Mike Nixon has seen so many insurance claims related to water problems resulting from broken lines to icemakers that he hasn't hooked up his own icemaker.
The trend in homeowners' claims seems to be more water-type losses, such as leaky faucets and broken lines to icemakers that cause damage to the floor (and to the floors below), said Nixon, who is vice president of insurance operations for Armed Forces Insurance.
Some tips from Nixon and other experts on filing such claims, and how those tips can be used as best practices for other types of mishaps.
PREVENT WHEN POSSIBLE
Wet: There are some things you can do to try to avoid or mitigate damage – check your roof for signs of wear, for instance, before any leaks develop.
Dry: Clear your yard of debris that could become window-shattering missiles during high winds. Too difficult? Then do something that doesn't require any heavy lifting: Put down the cellphone when you're driving.
Auto insurance rates are rising nationwide, Nixon said, in part because of distracted drivers. Another car tip: Keep good service records.
Wet: If there's any type of water damage, it's best to contact your insurance company immediately. "A lot of times, an insurance company will want to send someone out to take action so there's not an issue of mold," Nixon said.
Dry: Document your losses with photos and/or video, complete with descriptions, immediately – even before you begin cleanup.
TAKE NEEDED STEPS ... BUT DON'T OVER-REACH
Wet: Don't hire anyone to do major repairs without contacting the insurance company. It's one of the biggest mistakes seen by insurance officials, said Catherine Reese-Woodard, executive director of claims operations for USAA.
That doesn't mean you should ignore the problem. If your roof is damaged and leaking, get someone to tarp it right away. Make sure you document damage and keep receipts. If you're not sure who to hire for the job, your insurer may be a good resource for temporary repairs.
Dry: Regardless of the claim, making repairs prior to filing may not cost you your coverage, "but it doesn't give us a chance to investigate it and make sure they get the best repairs possible," Reese-Woodard said. "We inspect it or an appraiser inspects it. A repair shop doesn't always have the same level of rigor that we do."
Wet: Bringing in someone to fix those soggy floors? Even if your insurance company doesn't have anyone local in its network, it may be able to offer some guidelines. USAA, for instance, provides members with questions to ask, such as whether the contractor is licensed and bonded, and how long they've been operating. They'll also review the company's estimate.
Dry: Scam artists can crop up at any time, but frequently appear after events that affect a swath of people. One example: Eager workers may descend on a neighborhood after a hailstorm.
"One argument we get is that they must have had roof damage because their neighbor did," Nixon said. That doesn't mean your roof was damaged.
FILE FAST … IF YOU FILE
Wet or dry: Don't wait too long to file a claim. Check with your insurer to see if there's a time limit. On the other hand, if the damage is less than your deductible, or just a little more, you may not want to file a claim.

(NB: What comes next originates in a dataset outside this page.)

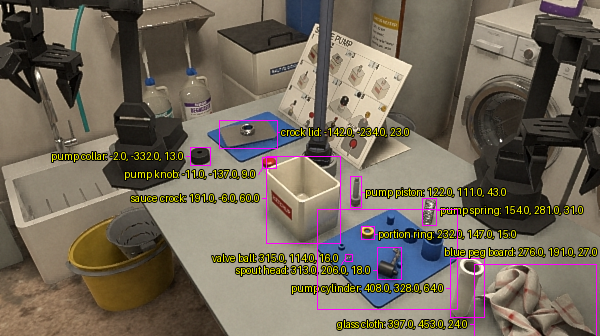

"If your deductible is $500, you're better off not filing if the loss is $510," Nixon said.
If you already know who's going to do the work, get the company to take a look at the damage, and provide an estimate before you decide whether to file a claim. If you don't have a preferred company, the insurance company will have a list of referrals, and can negotiate if needed.
Those rules don't apply to water damage, where mold and other concerns make it more likely the insurance company will want to send someone out immediately.